Ni Palma ni Magaluf: los vecinos de un pueblo mallorquín se han hartado de los turistas y están pinchando las ruedas de los coches de alquiler
La polémica respuesta de una isla al límite.
Ni playas masificadas ni hordas de turistas borrachos hasta el amanecer. El malestar contra el turismo ha llegado también a los rincones más tranquilos de Mallorca. En Artà, un municipio de los más tranquilos de la isla, ubicado en el noreste, algunos vecinos han empezado a expresar su hartazgo de la peor manera: pinchando ruedas de coches de alquiler y llenando las calles de pintadas con mensajes contra los visitantes.
Según ha informado el Diario de Mallorca, la Guardia Civil del pueblo mallorquín ha recibido denuncias por daños en coches de alquiler y el Ayuntamiento ha confirmado la aparición de grafitis con consignas como "Tourists go home" en distintos puntos del municipio.
Un episodio que refleja hasta qué punto la tensión turística ya no es exclusiva de los grandes núcleos, sino que se extiende por toda la isla. Por su parte, el Ayuntamiento de Artà ha condenado con contundencia estos actos, calificándolos de “incívicos y vandálicos”.
Una respuesta a la saturación insostenible
Durante años, Artà había permanecido un poco más al margen del turismo de masas que define otras zonas de Baleares. Sin embargo, el aumento progresivo de visitantes, especialmente en temporada alta, ha empezado a cambiar esa percepción.
Los pinchazos en ruedas de coches de alquiler detectados recientemente en el casco urbano del pueblo y las pintadas repartidas entre el centro y las salidas del municipio no son hechos aislados, sino síntomas de un malestar creciente. Aunque minoritarias, estas acciones han encendido las alarmas tanto entre los vecinos como en el sector turístico, preocupado por el impacto en la imagen del destino.
El alcalde del municipio, Manolo Galán, admite que la situación genera preocupación: "Todos padecemos la saturación", señala, aunque insiste en que “este tipo de respuestas no pueden justificarse”.
Recursos al límite en temporada alta
Más allá de los actos vandálicos, el debate de fondo tiene que ver con la capacidad del territorio. El propio Ayuntamiento reconoce que el aumento de visitantes está tensionando recursos básicos y servicios municipales.
El agua, la gestión de residuos, la sanidad, la movilidad o el mantenimiento del espacio público son algunos de los puntos más sensibles. En determinados momentos del verano, la infraestructura local se ve desbordada, lo que alimenta la sensación de pérdida de control entre gran parte de los residentes.

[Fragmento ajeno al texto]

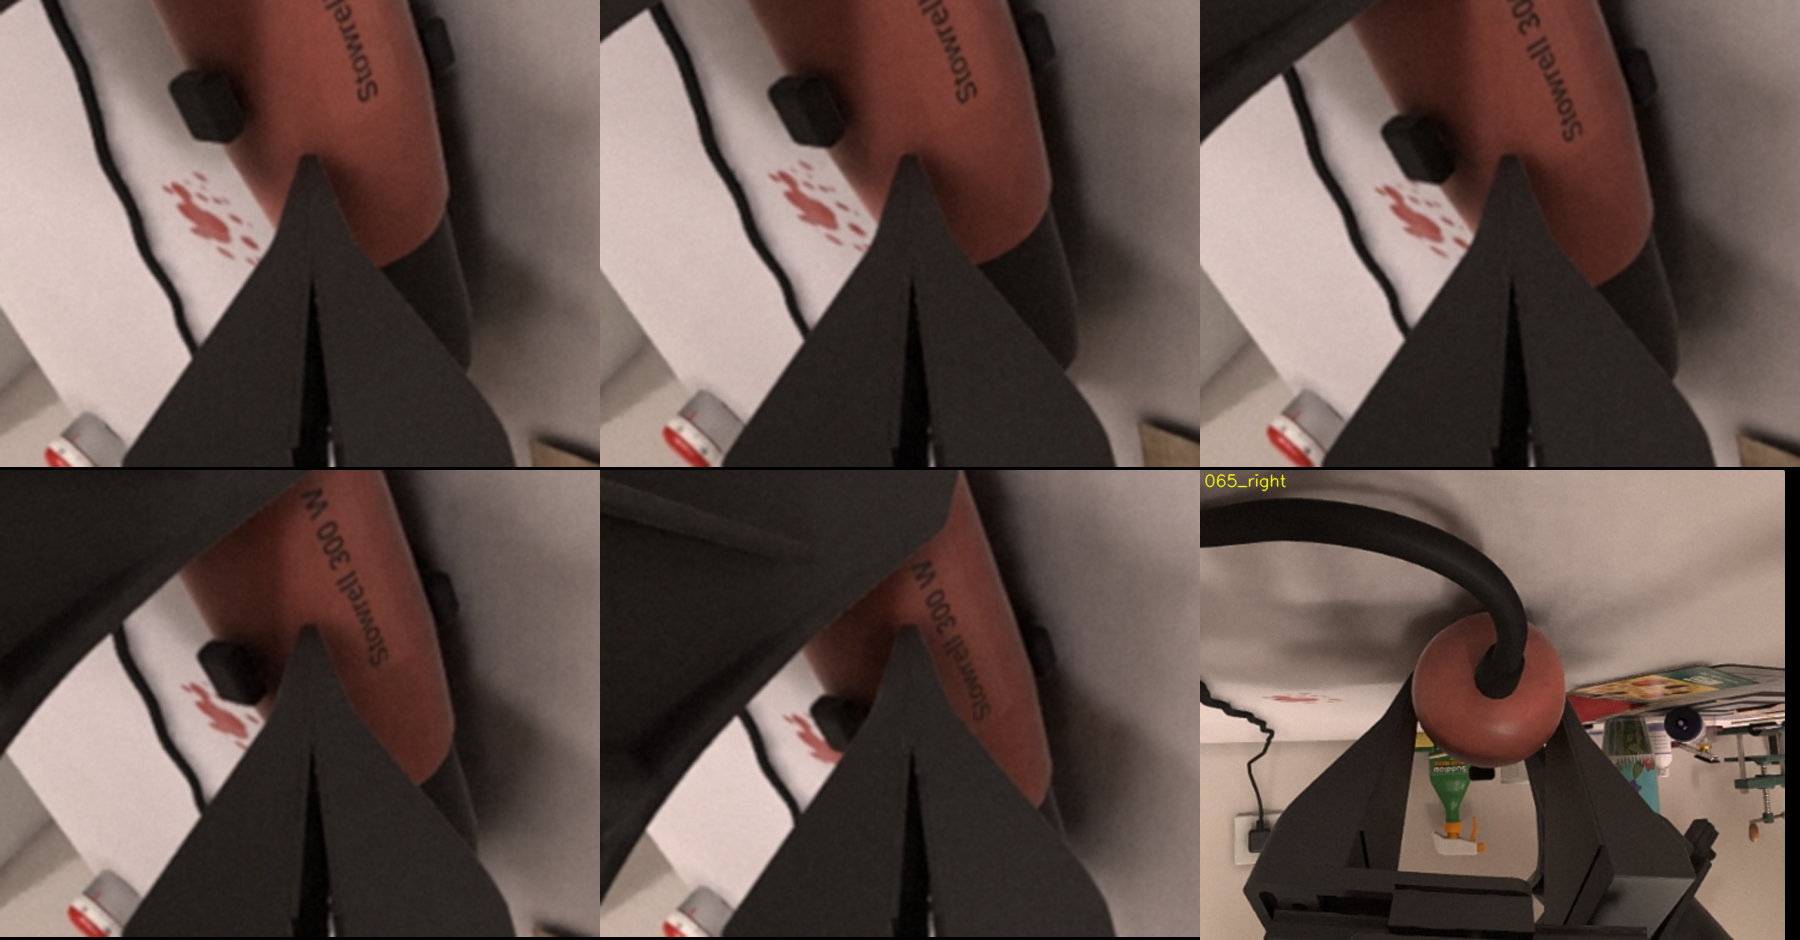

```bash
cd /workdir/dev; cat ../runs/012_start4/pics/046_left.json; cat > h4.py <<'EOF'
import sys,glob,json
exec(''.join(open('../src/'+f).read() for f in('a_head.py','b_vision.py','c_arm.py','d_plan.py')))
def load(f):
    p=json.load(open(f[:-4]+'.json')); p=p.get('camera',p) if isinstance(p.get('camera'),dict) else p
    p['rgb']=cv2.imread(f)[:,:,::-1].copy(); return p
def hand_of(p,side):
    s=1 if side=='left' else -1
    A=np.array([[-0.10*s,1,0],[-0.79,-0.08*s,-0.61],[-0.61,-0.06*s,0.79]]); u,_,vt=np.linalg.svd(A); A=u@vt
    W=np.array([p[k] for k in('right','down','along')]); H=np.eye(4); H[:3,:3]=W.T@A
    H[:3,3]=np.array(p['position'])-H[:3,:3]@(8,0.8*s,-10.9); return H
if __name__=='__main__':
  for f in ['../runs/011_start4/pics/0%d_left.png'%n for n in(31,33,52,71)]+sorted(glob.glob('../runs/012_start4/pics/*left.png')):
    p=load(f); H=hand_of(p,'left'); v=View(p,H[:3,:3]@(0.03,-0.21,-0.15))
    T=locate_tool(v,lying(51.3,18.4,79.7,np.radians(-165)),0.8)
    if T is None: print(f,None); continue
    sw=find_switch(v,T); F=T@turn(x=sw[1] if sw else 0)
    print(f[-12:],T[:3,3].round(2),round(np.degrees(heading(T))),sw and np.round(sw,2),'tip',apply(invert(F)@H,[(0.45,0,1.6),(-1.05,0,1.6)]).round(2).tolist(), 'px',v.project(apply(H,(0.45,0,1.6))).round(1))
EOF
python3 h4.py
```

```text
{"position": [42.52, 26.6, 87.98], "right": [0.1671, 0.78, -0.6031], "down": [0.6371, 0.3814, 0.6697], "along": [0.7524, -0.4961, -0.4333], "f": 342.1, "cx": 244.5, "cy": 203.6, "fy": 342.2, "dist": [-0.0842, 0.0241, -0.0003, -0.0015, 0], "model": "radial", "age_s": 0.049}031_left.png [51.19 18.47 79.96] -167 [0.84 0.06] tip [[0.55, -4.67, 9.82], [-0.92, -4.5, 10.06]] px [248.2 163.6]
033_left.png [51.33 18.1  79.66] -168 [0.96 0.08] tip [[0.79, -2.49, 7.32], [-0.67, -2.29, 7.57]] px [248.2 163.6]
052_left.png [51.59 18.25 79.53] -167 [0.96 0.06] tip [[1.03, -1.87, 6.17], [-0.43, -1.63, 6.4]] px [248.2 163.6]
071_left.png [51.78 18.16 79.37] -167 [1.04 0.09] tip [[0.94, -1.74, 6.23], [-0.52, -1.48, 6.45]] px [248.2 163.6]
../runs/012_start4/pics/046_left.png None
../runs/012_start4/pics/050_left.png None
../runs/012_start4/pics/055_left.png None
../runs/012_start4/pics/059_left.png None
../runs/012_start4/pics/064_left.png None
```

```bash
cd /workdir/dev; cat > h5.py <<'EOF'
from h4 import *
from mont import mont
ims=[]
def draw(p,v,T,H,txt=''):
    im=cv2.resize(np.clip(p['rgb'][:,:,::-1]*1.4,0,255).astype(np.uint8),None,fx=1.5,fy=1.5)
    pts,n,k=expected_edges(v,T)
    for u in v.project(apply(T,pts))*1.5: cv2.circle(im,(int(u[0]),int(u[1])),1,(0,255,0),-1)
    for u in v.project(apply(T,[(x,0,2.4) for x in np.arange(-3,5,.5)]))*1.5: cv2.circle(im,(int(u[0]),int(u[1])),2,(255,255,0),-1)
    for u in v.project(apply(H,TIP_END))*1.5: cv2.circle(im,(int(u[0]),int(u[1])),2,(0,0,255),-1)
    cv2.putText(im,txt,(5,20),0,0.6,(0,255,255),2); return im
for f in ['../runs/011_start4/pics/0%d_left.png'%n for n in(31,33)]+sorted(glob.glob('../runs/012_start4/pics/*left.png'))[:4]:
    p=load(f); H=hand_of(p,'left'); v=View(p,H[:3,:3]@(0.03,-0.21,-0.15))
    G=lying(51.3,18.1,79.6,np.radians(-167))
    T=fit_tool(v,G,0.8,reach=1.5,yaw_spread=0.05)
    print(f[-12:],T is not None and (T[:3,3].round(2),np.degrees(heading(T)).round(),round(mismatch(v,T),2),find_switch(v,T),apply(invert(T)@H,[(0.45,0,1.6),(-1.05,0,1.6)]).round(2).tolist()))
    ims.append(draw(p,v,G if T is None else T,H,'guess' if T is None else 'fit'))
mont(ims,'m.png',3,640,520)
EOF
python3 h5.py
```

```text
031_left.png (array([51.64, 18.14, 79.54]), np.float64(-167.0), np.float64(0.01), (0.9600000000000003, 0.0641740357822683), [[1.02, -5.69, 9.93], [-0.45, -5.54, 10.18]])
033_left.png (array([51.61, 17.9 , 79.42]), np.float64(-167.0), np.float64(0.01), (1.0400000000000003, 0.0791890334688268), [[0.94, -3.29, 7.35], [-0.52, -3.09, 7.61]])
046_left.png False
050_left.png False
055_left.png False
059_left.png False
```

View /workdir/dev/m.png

Esta presión no es exclusiva de Artà, pero su aparición en municipios tradicionalmente tranquilos marca un punto de inflexión. La saturación turística ha dejado de ser un problema localizado para convertirse en una preocupación estructural en Mallorca.
El conflicto entre la convivencia y el modelo turístico
Esta actitud de los residentes mallorquines, especialmente conocidos por su hospitalidad con los visitantes, pone de manifiesto algo que cada vez resulta más evidente: la presión turística "es una realidad presente" en el pueblo.
Sin embargo, el Ayuntamiento insiste en que la respuesta debe pasar por el diálogo, no por la confrontación. Recuerda que este tipo de actos no solo dañan la imagen del municipio, sino que afectan directamente "a la convivencia y al respeto por los espacios comunes".
En paralelo, el Consistorio trabaja en un análisis más profundo de la situación dentro de su Agenda 2030. El objetivo es encontrar un equilibrio entre la actividad turística, la calidad de vida de los residentes y la preservación del entorno natural.
La pregunta: cómo actuar
Entre las medidas que se proponen para limitar el impacto del turismo, aunque el margen de actuación municipal es limitado, se encuentran la reducción del número de vehículos, uno de los factores más visibles de saturación.
La pregunta ya no es si hay que actuar, sino cómo hacerlo sin romper el delicado equilibrio entre el turismo como motor económico y la convivencia vecinal. Y esta vez ha sido Artà el municipio que se ha convertido en el último escenario de un debate que recorre toda Europa.